Among those in the chat was Mary Khan of the AfD. She proposed amendments including expanded powers for age assessments of asylum seekers through medical testing—suggestions that EPP members reportedly welcomed. EPP president Manfred Weber, despite backing the broader alliance, publicly distanced himself from the chat group.

“Recent revelations about coordinated contacts, including WhatsApp exchanges, make this even clearer,” said Ana Catarina Mendes, S&D vice-president. “Democratic law-making must respect the rights laid down in our Charter—it cannot simply treat these rights as optional. We urge the EPP to rethink its position and work with pro-European groups on a regulation that guarantees effective, sustainable, and dignified returns.”

Rights groups sound the alarm

Under the new rules, member states must issue a return order to anyone without the right to stay. This applies regardless of whether removal is actually feasible or lawful.

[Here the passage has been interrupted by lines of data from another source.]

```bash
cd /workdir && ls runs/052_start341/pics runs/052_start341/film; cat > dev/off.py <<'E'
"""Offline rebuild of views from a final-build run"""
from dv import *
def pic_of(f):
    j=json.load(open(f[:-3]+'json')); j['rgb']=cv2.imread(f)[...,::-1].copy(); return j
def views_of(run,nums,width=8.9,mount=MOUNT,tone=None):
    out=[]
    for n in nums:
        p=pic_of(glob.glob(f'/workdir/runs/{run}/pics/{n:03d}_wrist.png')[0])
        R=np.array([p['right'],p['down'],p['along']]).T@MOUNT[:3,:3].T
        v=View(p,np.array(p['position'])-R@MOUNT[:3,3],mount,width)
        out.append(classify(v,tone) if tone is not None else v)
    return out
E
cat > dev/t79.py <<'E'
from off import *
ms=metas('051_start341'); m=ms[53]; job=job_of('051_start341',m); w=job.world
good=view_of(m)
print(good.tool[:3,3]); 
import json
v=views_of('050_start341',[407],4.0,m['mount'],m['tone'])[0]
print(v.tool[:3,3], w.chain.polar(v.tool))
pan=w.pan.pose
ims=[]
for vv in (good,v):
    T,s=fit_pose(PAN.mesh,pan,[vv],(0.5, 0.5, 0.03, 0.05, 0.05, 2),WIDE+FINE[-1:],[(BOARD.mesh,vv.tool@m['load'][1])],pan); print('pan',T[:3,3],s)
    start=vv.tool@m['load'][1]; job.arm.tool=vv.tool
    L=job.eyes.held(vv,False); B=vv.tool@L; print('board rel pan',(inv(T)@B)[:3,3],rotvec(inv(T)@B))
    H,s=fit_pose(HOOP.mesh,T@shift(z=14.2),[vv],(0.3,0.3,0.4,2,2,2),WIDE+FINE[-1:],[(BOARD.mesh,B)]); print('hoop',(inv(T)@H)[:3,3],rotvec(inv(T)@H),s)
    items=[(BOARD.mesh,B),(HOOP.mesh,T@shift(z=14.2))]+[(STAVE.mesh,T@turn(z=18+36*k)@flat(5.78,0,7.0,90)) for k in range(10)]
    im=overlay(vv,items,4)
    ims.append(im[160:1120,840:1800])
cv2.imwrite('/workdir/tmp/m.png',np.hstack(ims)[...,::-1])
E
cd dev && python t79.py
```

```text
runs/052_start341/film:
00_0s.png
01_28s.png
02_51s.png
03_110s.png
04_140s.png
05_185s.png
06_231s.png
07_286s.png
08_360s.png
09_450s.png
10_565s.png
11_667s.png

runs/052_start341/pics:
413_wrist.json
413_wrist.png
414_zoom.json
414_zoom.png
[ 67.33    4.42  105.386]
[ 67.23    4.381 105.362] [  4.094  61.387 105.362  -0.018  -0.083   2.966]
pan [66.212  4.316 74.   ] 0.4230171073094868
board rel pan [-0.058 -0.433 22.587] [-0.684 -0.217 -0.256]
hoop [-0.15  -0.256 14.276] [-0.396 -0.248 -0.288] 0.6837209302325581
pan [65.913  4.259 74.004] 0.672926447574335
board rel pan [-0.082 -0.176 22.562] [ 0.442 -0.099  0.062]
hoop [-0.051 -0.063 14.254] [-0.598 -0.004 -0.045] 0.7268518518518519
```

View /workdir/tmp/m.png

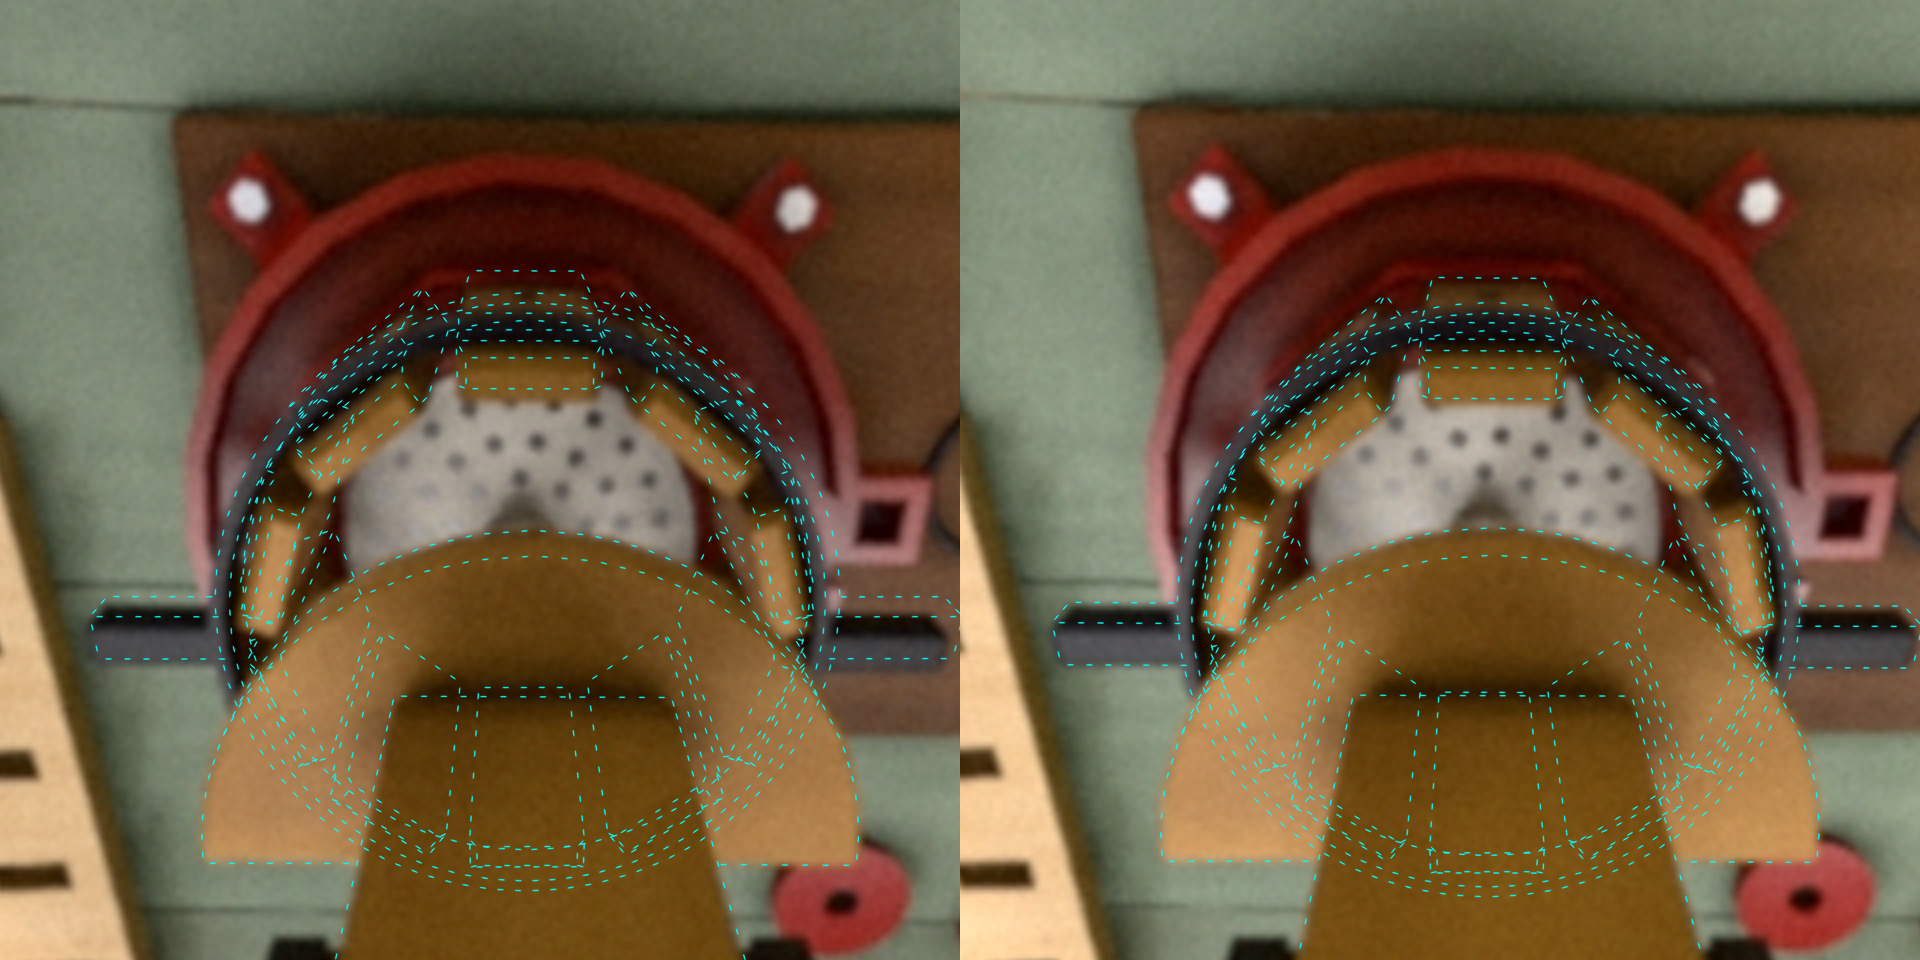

People could be sent to countries they have never set foot in, on the basis of a single bilateral agreement. Families and young children are not exempt.

Opposition extends beyond the political groups that voted against the text. Caritas Europa, together with six Christian organisations representing Anglican, Orthodox, Protestant, and Catholic churches across Europe, has voiced deep concern about the Parliament’s position. Doctors of the World warned that the regulation risks cutting undocumented people off from basic healthcare.

We risk turning our schools, hospitals, reception centres, workplaces, public transport, and even our homes into immigration control centres. — Doctors of the World

“We are fighting racial profiling and risk turning our schools, hospitals, reception centers, workplaces, public transportation, and even our homes into immigration control centers. For undocumented people, this creates a climate of fear. Fear drives people to avoid healthcare: they postpone medical visits and isolate themselves, causing their health conditions to deteriorate,” they said in a joint statement.

Negotiations between the Parliament, the Council, and the Commission began the same afternoon. The outcome will shape the fate of hundreds of thousands of people without legal status in Europe. It will also test how far the EU’s political mainstream is willing to go—and with whom—to get migration off the agenda.